If you’ve been paying attention, flatten might remind you of a problem we solved earlier with Apply: when trying to lift a function with 2 parameters, we ended up nesting maps, which yielded nested Fs, and forced us to sidestep the issue entirely by inventing ap.

This hints at a relationship between flatten and ap - they’re both things we came up with to avoid nesting Fs. And it is indeed relatively straightforward to write ap in terms of flatten (and map):

trait FlatMap[F[_]] extends Apply[F]:
  extension [A](ffa: F[F[A]])
    def flatten: F[A]

  extension [A, B](ff: F[A => B])
    def ap: F[A] => F[B] =
      fa => fa.map { a =>
        ff.map { f =>
          f(a)
        }
      }.flatten

  extension [A, B](f: A => F[B])
    def liftFlat: F[A] => F[B] =
      f.lift andThen (_.flatten)

  extension [A](fa: F[A])
    def flatMap[B](f: A => F[B]): F[B] =
      f.liftFlat.apply(fa)

Note that FlatMap now extends Apply: it’s a Functor that exposes a valid ap implementation, and is therefore a valid Apply. This raises an interesting point, if maybe not a terribly useful one: we’ve used extends to mean two different, incompatible things.

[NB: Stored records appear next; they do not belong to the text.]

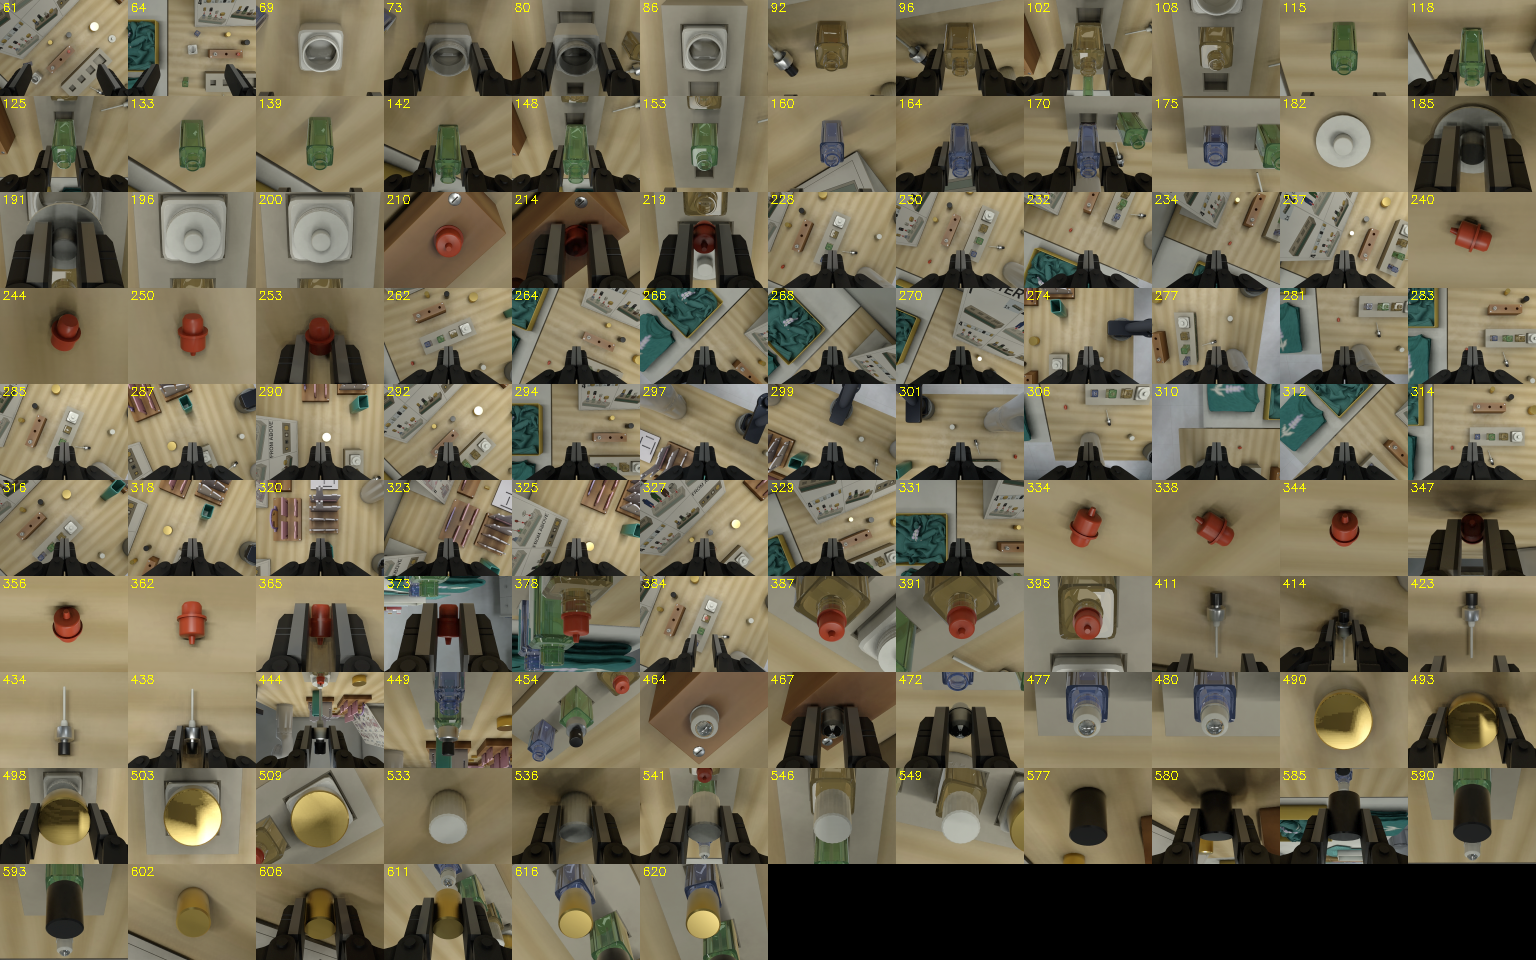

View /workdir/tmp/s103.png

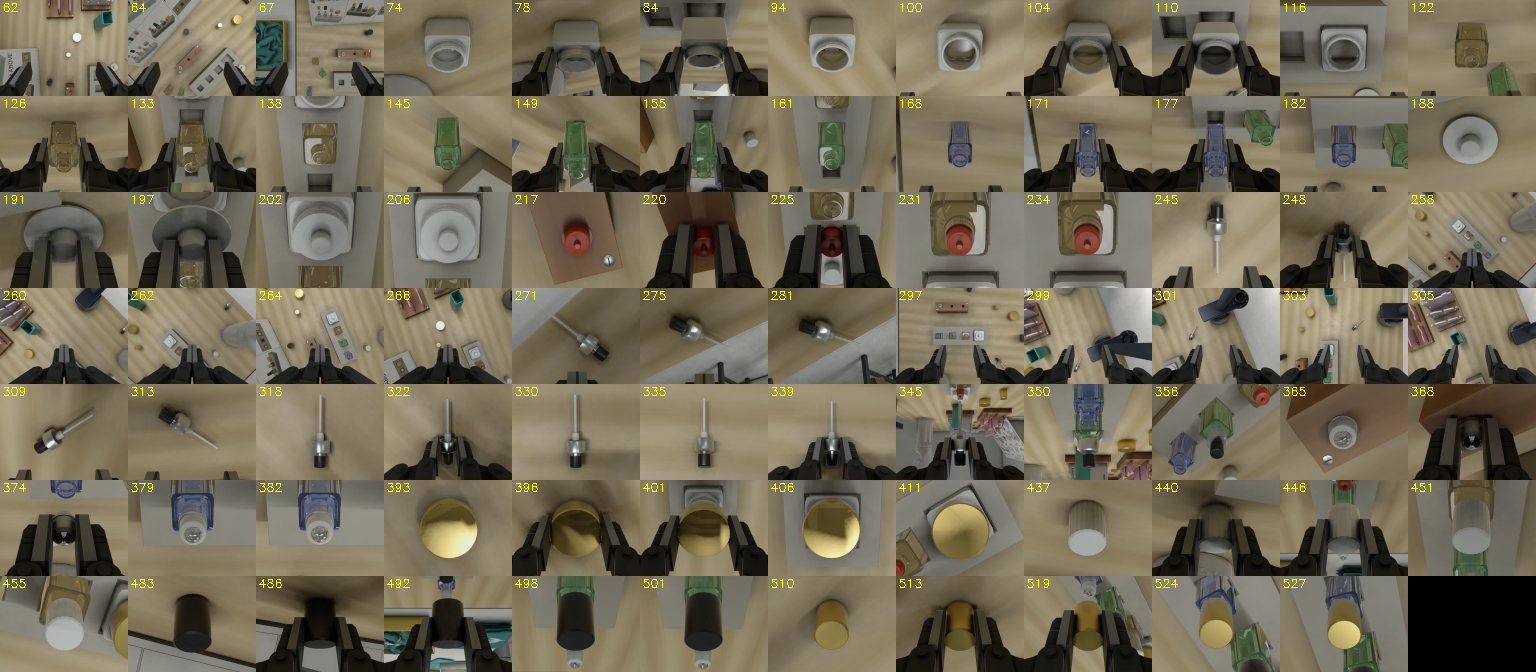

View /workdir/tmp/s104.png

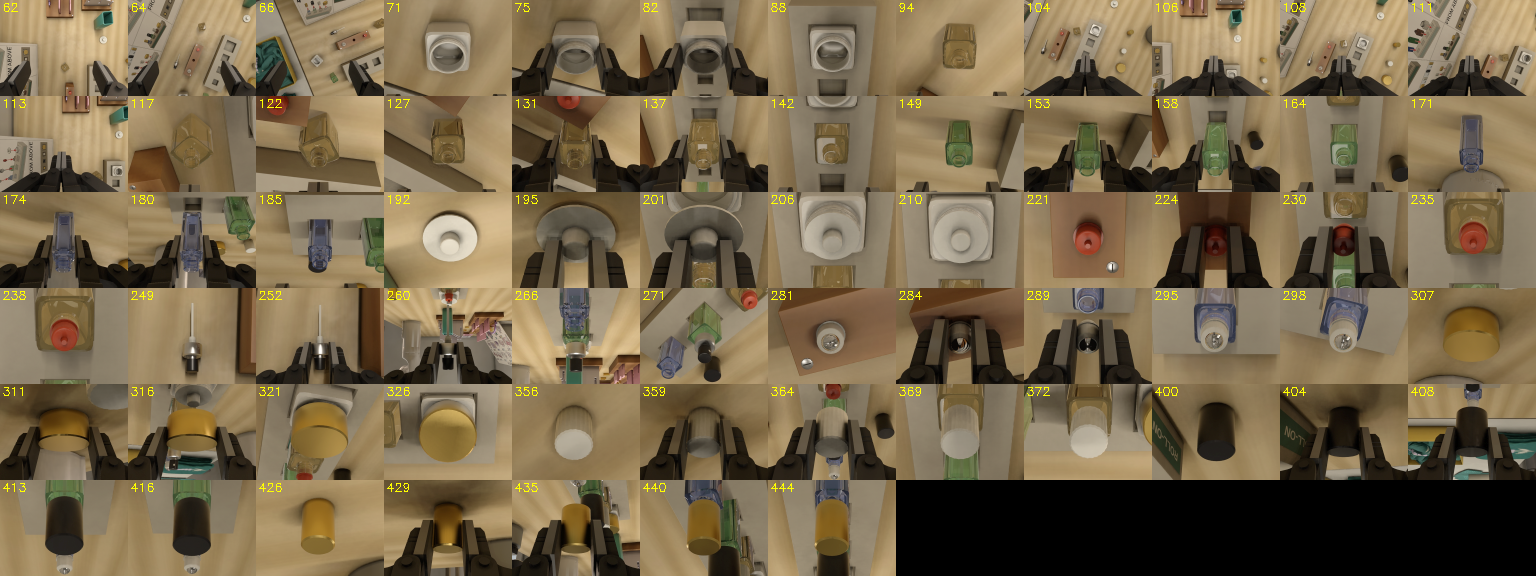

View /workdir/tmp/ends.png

FlatMap extends Functor means that Functor is a requirement of FlatMap - without a Functor, we do not have a FlatMap.

FlatMap extends Apply means that Apply is a consequence of FlatMap - with a FlatMap, we have an Apply for free.

Surprisingly, the extends keyword, which nobody questions or thinks about too hard, is ambiguous. Not an extremely useful point, certainly, but I do think it’s quite interesting.

Key takeaways

What we’ve learned so far is that while the Functor, Apply and Applicative family of abstractions is useful to lift functions of any arity in some F, they’re not sufficient in all scenarios: sometimes, we’ll have to work with function that return values in some F. When that happens, we’ll need FlatMap.

FlatMap’s core operation is flatten, but its most used tool is liftFlat or, equivalently, flatMap.